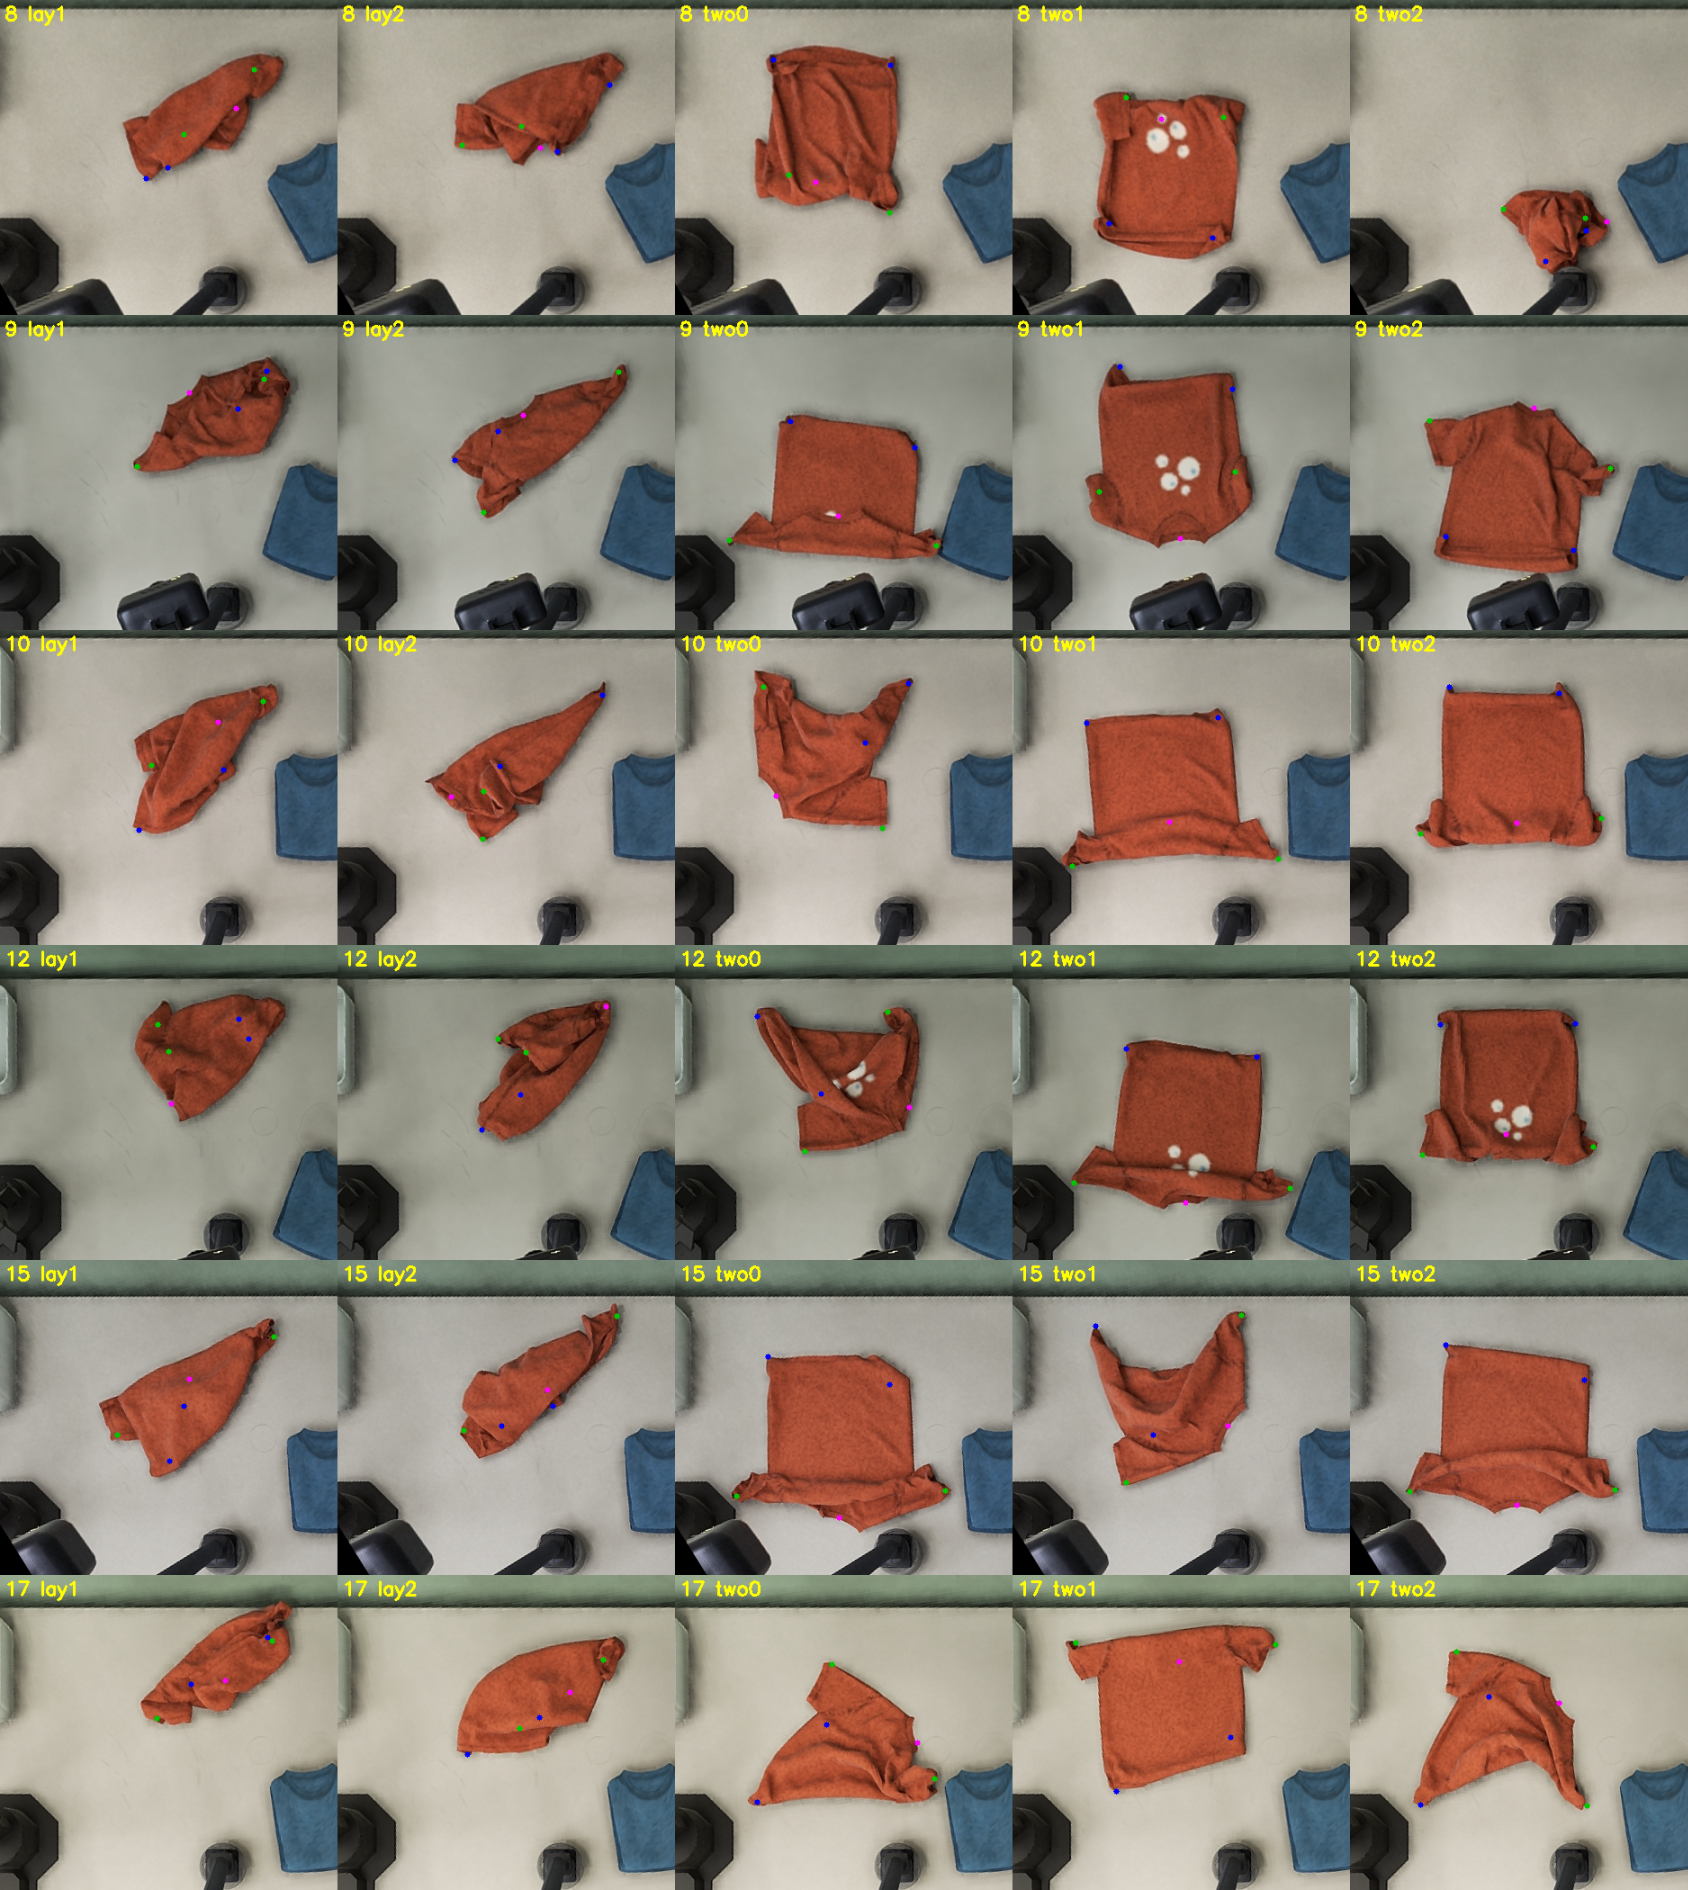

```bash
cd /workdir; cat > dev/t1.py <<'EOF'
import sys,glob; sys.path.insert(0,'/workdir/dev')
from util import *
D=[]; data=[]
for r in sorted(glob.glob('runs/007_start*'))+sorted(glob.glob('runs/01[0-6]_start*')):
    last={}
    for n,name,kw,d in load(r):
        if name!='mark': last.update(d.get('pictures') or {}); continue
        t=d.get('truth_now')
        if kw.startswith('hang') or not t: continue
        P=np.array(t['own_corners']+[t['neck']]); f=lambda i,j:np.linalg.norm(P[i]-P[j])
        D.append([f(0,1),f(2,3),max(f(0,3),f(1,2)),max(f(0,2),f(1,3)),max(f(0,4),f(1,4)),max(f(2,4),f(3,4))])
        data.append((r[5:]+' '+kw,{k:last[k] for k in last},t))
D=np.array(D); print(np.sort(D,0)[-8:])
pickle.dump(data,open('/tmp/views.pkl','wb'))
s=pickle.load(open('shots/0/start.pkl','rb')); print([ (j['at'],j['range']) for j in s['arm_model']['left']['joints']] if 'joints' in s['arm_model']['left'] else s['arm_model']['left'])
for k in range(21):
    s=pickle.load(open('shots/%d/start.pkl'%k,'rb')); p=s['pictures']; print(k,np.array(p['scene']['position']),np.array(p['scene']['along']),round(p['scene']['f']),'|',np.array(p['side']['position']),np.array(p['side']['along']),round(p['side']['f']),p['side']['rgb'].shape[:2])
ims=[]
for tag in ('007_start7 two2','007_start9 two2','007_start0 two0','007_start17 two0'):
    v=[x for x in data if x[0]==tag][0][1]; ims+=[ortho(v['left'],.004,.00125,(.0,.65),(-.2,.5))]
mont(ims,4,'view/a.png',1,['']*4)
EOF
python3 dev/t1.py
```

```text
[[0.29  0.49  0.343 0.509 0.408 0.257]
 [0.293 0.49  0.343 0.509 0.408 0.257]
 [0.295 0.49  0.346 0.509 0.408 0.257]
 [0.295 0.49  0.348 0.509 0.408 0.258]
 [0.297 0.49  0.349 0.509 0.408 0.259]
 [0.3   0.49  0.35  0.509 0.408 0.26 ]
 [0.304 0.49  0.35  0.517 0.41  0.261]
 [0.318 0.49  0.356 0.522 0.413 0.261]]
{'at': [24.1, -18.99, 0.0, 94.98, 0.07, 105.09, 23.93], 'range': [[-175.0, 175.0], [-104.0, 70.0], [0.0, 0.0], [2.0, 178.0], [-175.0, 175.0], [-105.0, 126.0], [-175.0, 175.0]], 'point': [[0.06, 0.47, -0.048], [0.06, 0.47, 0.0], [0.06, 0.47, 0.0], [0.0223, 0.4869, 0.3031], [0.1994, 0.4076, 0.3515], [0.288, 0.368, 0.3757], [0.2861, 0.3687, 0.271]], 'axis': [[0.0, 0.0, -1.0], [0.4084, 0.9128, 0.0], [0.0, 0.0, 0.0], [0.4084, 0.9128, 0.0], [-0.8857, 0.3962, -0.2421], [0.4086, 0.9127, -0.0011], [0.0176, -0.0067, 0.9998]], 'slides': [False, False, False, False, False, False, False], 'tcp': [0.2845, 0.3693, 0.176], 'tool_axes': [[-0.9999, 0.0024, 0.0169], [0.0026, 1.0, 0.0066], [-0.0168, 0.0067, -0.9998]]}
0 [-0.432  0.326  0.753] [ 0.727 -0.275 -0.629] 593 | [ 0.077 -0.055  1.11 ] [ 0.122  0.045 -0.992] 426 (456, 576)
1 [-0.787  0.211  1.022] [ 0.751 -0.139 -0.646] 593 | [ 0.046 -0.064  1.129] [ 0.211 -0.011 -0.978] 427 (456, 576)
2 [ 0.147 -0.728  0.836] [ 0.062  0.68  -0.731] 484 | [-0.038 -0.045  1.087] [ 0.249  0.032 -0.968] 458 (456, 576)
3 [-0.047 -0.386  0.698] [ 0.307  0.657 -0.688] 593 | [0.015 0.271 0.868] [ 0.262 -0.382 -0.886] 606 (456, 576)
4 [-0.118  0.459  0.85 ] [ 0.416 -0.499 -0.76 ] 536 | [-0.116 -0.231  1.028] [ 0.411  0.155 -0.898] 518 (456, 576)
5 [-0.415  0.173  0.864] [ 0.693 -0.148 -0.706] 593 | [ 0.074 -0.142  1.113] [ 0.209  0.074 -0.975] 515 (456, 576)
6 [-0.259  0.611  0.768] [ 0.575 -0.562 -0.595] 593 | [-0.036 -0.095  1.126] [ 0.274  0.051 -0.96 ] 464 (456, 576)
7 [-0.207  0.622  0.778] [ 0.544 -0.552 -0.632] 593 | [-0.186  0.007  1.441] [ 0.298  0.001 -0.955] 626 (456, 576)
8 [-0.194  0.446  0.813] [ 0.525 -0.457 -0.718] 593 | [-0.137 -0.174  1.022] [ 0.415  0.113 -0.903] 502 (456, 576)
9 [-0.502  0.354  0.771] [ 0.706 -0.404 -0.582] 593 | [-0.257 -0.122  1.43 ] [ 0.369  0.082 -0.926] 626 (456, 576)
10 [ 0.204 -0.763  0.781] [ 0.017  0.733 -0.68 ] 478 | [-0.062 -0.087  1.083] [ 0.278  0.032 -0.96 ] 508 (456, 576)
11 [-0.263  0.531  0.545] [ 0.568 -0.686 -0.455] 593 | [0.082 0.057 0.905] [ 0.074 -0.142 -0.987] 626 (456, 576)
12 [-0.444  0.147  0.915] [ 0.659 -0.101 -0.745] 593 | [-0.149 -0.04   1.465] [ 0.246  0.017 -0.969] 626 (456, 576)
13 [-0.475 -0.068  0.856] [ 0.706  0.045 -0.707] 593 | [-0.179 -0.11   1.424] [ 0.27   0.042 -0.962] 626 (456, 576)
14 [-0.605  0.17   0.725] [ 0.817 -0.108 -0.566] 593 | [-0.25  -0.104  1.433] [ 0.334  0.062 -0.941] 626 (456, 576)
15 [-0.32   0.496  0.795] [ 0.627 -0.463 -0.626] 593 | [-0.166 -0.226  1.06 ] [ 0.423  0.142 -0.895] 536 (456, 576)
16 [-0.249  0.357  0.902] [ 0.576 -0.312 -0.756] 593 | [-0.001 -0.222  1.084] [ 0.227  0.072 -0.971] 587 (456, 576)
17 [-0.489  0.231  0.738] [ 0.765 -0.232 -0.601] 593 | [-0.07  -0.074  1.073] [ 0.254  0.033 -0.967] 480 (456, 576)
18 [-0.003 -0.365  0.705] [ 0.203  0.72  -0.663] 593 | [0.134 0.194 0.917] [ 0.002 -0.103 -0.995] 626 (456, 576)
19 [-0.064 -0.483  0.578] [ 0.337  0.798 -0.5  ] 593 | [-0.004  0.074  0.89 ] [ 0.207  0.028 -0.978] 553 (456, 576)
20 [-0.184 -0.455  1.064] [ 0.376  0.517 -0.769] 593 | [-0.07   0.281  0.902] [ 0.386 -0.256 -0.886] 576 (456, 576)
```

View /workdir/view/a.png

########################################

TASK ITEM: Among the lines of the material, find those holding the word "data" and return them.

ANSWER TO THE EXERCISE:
D=[]; data=[]
        data.append((r[5:]+' '+kw,{k:last[k] for k in last},t))
pickle.dump(data,open('/tmp/views.pkl','wb'))
    v=[x for x in data if x[0]==tag][0][1]; ims+=[ortho(v['left'],.004,.00125,(.0,.65),(-.2,.5))]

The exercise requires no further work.